Trading for Betts felt a bit like a robbery, and in this case it was the rich robbing the rich: Boston didn’t want to have to pay Betts in free agency, so they let Los Angeles have his final year. The Dodgers sent Alex Verdugo, Jeter Downs, and Connor Wong as a thank you for the Red Sox’s troubles, and agreed to take on the remaining years of David Price’s massive contract.

For as much of a thievery as it was, it also held some inherent risk for the Dodgers, because it was assumed that Betts would play one year for the Dodgers and then sign elsewhere. For as much talent as they’ve hoarded, paying large chunks of change to players hasn’t been the Dodgers’ M.O. They never really entered the Manny Machado sweepstakes, even though he spent his final year before free agency wearing the blue and white. They didn’t really make a legit run at Gerritt Cole last winter, or at Bryce Harper the winter before, and they let Giancarlo Stanton go to New York even though he was basically begging them to take on his contract.

But alas. All good trends must come to an end. It is here that I inform you, faithful San Francisco Giants fan, of what you already know because you read it in the headline: Betts appears to be staying put. The Dodgers and Betts are finalizing a deal more than a decade long, as first reported by NBC Sports’ Lou Merloni, and confirmed by ESPN’s Jeff Passan.

Now, you might not know it yet, but this is not actually good news if you’re a Giants fan. It’s bad for two distinct reasons that you probably have not considered, and which require very deep technical analysis from someone like me, a professional sporting analyst. Allow me to enlighten you.

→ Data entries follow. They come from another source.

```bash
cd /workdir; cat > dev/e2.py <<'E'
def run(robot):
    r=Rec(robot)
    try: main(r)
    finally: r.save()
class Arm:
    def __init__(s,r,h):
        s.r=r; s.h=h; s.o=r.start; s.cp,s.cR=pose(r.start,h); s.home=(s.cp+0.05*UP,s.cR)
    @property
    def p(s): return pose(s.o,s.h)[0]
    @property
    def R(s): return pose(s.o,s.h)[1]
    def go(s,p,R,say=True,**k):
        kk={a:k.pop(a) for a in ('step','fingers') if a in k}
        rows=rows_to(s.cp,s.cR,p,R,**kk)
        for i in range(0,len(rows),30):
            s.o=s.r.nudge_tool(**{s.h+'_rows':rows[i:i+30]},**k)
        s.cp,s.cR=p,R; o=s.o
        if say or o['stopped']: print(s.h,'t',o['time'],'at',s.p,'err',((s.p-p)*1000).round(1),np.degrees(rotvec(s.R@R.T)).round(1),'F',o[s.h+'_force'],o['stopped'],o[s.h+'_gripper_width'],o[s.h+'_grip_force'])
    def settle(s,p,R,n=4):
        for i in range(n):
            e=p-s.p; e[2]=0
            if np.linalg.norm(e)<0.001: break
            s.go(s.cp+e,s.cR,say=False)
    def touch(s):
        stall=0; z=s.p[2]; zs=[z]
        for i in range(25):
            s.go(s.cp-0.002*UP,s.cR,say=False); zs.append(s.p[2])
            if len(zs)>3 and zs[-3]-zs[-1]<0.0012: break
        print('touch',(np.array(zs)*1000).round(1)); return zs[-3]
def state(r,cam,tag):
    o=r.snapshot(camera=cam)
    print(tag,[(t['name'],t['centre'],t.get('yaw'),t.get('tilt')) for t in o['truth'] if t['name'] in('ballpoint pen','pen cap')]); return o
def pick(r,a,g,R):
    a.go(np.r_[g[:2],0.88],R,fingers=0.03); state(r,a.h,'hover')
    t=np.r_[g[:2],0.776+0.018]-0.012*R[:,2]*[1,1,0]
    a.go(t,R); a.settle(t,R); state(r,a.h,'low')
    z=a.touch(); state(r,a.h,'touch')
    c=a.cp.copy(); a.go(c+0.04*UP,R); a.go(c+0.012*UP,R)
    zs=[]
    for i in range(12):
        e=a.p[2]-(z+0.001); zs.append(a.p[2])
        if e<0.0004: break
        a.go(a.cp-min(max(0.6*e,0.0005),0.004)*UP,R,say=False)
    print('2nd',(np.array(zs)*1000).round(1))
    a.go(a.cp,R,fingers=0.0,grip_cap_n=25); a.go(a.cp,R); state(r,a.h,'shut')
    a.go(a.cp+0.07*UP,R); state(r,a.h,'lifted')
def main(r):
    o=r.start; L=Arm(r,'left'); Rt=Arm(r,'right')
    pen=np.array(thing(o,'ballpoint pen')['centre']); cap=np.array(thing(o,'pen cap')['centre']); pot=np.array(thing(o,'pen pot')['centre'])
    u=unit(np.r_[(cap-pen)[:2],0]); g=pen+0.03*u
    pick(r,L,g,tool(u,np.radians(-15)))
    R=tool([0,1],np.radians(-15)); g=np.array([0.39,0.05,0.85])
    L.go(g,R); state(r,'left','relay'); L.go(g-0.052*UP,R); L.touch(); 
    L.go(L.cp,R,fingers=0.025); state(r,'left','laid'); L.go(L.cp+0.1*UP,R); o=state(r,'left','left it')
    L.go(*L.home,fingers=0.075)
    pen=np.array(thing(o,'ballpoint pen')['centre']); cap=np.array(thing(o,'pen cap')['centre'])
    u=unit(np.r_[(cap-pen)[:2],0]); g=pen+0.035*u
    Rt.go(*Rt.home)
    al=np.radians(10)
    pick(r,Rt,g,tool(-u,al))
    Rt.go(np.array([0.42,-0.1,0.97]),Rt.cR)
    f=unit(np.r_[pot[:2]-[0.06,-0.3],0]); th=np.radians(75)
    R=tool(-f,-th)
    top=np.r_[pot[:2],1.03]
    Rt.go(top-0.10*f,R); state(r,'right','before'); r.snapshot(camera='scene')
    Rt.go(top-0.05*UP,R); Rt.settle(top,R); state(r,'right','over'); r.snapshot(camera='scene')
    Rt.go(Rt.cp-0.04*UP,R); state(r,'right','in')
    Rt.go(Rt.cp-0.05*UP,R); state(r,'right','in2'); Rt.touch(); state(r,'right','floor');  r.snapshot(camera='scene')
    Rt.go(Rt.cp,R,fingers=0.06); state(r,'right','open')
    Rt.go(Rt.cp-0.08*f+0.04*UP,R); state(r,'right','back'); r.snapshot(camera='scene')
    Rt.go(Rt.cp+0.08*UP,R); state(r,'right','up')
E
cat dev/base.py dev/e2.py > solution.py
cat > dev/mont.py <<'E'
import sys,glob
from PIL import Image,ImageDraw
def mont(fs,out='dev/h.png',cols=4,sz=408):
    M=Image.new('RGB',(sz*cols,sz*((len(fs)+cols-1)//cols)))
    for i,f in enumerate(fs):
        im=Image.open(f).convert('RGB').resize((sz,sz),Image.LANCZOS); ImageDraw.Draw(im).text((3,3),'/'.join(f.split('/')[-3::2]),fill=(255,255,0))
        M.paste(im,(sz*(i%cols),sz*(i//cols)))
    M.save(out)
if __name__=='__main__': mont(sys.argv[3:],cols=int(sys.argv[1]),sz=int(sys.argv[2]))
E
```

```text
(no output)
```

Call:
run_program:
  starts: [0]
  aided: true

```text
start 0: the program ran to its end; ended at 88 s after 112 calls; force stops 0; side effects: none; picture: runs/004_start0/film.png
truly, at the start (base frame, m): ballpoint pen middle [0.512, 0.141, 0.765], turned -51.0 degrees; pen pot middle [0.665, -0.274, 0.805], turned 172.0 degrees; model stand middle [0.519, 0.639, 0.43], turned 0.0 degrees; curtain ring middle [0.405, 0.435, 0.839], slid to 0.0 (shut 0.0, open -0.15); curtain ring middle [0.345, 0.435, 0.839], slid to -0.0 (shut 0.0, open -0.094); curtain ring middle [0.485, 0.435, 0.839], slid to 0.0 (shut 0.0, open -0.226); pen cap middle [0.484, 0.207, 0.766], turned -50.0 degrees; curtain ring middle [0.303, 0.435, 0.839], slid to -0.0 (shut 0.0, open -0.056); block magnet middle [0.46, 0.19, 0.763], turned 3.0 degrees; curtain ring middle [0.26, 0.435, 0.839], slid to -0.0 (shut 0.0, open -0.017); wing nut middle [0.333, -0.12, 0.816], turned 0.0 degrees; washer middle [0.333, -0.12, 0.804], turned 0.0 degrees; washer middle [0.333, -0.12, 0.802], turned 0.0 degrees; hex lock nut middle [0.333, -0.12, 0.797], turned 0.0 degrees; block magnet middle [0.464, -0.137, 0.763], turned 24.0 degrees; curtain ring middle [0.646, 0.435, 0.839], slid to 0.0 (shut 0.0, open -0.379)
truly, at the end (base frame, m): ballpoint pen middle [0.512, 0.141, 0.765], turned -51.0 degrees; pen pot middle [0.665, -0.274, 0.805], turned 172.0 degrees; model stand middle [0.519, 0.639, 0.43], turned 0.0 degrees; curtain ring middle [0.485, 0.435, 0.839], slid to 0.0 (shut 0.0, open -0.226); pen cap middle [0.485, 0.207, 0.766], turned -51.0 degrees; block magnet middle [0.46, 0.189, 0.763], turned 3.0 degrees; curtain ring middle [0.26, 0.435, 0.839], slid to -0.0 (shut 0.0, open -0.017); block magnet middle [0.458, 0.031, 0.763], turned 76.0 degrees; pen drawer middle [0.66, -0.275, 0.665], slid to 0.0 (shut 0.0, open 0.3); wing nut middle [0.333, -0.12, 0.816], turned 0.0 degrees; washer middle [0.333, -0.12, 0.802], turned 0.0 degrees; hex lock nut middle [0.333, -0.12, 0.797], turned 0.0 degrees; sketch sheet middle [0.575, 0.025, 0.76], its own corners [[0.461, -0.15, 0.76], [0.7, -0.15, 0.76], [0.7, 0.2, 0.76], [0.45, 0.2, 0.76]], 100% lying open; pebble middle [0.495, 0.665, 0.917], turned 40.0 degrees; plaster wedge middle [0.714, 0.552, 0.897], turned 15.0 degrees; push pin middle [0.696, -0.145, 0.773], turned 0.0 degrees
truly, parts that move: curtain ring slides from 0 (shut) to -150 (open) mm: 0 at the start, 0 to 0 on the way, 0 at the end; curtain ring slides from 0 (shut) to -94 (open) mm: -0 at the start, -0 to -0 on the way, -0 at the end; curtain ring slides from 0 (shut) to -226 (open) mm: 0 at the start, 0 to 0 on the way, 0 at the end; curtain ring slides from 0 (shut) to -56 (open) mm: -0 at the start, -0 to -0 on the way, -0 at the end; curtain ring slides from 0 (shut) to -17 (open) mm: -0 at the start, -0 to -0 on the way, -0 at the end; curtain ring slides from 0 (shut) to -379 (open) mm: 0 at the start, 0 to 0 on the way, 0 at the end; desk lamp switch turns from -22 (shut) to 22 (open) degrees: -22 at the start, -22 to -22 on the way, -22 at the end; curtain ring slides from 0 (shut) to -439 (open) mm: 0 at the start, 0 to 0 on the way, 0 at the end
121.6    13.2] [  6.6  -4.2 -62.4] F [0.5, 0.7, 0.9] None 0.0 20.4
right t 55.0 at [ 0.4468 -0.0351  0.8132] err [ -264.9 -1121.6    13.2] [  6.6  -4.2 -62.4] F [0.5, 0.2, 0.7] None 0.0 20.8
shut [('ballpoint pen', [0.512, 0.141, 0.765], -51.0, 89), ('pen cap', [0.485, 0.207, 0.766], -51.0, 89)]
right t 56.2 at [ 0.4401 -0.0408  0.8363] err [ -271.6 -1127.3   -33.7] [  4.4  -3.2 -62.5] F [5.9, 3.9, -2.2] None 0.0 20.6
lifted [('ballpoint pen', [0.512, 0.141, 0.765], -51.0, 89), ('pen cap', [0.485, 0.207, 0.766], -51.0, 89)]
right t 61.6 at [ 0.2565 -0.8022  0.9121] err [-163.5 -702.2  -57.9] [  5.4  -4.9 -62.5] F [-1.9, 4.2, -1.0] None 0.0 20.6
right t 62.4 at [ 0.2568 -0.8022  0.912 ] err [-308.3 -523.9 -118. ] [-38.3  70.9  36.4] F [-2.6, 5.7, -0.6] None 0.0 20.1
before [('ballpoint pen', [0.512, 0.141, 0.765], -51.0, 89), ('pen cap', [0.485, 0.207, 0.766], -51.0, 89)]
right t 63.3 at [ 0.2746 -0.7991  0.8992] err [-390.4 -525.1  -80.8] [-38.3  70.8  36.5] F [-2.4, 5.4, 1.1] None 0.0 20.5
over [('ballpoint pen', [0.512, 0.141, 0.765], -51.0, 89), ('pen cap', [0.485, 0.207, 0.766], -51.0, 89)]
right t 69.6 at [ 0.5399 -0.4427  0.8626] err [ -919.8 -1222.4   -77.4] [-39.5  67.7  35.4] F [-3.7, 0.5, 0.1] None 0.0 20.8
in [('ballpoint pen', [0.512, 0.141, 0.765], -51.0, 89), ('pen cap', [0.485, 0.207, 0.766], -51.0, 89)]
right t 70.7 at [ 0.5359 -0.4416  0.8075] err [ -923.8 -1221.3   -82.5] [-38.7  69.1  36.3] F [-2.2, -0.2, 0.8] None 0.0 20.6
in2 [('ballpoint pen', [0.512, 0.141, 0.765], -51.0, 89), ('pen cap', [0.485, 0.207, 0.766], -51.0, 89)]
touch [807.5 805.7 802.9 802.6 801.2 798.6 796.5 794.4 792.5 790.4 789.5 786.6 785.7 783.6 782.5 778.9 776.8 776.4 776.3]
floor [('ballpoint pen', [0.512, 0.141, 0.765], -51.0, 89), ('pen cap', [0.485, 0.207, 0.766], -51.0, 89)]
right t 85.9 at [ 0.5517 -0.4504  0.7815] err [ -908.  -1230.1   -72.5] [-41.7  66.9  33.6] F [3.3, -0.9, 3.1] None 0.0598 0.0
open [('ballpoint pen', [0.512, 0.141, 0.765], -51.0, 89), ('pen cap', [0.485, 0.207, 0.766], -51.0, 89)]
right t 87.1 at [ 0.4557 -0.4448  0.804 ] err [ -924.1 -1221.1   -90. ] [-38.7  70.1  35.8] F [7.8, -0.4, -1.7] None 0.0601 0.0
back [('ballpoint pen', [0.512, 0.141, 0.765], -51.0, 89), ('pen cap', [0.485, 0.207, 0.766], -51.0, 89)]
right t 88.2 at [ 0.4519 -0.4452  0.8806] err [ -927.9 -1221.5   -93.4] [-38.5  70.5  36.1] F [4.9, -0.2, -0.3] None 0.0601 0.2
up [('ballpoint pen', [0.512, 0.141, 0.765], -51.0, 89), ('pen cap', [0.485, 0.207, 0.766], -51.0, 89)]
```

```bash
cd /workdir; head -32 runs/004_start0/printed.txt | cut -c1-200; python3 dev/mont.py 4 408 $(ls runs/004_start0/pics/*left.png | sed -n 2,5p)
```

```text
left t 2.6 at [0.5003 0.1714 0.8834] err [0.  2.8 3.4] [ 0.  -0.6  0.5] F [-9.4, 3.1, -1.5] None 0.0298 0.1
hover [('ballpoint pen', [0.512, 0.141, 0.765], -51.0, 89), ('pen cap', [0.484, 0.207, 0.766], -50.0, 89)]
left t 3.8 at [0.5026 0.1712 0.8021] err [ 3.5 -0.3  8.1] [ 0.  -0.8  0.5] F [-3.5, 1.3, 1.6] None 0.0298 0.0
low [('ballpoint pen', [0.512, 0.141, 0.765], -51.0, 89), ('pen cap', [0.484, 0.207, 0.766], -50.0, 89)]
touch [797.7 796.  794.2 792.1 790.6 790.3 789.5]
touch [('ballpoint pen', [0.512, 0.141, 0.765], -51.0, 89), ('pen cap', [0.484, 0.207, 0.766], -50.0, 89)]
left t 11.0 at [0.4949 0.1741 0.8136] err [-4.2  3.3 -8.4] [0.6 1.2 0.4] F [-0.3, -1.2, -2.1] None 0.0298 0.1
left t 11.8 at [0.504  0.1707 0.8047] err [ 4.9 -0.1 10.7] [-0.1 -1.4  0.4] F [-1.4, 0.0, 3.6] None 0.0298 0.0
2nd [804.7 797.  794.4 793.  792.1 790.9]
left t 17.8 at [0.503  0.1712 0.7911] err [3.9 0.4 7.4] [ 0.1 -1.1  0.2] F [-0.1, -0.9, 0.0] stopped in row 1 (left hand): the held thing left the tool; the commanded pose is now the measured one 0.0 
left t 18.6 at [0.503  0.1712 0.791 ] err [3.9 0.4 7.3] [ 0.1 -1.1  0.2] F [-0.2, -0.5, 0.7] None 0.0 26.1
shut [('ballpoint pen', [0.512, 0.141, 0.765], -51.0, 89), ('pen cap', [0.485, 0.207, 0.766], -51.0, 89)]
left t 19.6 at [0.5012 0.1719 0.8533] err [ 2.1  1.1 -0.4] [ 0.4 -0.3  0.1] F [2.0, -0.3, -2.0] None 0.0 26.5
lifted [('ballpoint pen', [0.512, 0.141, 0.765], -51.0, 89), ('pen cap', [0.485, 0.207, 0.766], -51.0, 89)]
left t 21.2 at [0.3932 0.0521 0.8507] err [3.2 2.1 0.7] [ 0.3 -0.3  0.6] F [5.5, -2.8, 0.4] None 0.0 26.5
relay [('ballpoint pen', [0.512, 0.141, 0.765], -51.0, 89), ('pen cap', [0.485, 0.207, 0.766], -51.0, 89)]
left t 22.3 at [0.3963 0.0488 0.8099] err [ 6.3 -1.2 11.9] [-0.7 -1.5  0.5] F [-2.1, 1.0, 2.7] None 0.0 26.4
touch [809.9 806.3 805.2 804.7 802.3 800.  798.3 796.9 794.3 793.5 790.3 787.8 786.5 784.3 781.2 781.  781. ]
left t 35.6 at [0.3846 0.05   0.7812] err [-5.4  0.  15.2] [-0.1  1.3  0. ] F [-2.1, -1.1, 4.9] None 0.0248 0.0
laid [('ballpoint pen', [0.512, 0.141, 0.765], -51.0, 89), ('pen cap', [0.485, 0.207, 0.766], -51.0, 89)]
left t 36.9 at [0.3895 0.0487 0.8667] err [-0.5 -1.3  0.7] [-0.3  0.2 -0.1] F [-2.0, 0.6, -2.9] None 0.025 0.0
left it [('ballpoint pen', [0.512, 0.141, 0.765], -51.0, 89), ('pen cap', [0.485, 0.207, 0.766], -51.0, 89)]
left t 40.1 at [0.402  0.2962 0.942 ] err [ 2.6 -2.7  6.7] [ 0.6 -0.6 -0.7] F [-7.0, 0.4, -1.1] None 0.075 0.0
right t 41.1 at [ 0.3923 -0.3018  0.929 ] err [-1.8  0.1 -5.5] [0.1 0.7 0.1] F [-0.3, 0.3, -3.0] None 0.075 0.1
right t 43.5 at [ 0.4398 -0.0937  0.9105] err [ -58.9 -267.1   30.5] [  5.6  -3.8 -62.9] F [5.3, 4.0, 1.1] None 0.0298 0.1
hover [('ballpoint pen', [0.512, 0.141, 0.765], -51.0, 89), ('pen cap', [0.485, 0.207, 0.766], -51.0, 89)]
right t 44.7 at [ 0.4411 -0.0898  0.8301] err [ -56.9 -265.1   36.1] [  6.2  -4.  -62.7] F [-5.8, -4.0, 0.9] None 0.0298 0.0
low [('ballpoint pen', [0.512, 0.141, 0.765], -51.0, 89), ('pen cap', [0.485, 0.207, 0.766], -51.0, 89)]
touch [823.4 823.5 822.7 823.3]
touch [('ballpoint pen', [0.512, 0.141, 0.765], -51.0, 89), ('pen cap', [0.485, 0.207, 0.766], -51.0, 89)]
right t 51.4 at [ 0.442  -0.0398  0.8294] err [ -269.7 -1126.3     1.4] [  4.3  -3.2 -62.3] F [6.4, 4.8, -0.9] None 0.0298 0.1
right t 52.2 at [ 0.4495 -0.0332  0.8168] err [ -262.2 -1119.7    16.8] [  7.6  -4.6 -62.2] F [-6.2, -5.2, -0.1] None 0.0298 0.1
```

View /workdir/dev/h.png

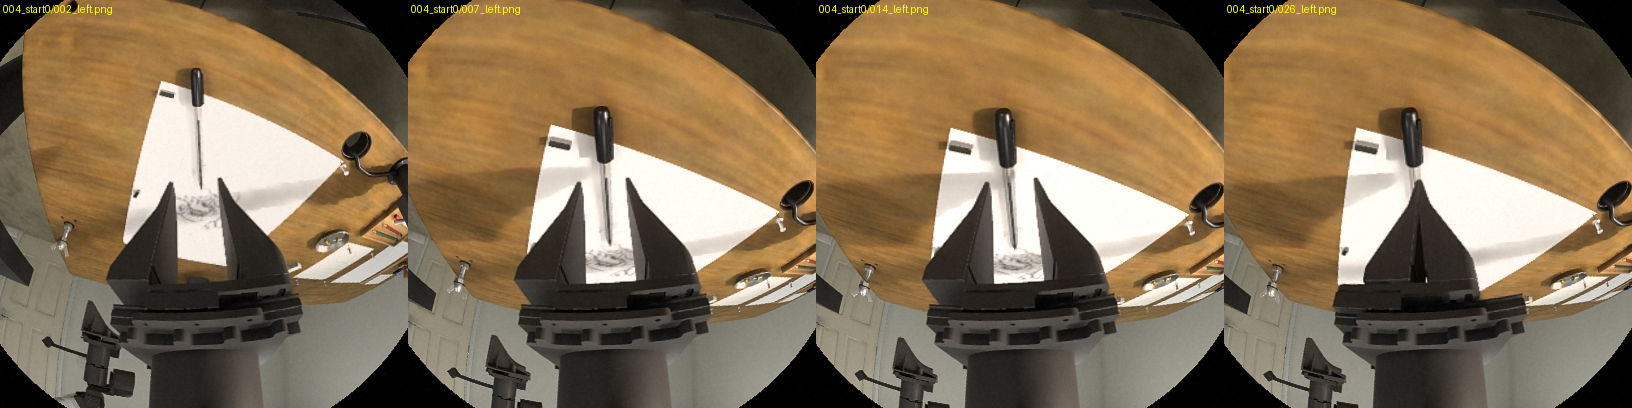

Reason #1: A really great player will spend the next decade on the team that the Giants not only hate but are trying to catch up to

OK, that seems pretty self explanatory.

Reason #2: That same really great player is now not available for the Giants to sign in free agency

OK, that also seems pretty self explanatory.

The Giants likely would have made a run at Betts, just as they did at Harper. Betts (who is just 27) is still on a timeline that fits San Francisco; the Giants have a lot of money coming off the books in the next two years; and the team has had exactly two All-Star appearances from an outfielder since Barry Bonds retired 13 years ago (those two campaigns, Hunter Pence in 2014 and Melky Cabrera in 2012, provided less WAR combined than Betts’ two best seasons).

So mourn the double-whammy, Giants fans. The Dodgers got better, and the Giants lost a clear avenue to do the same.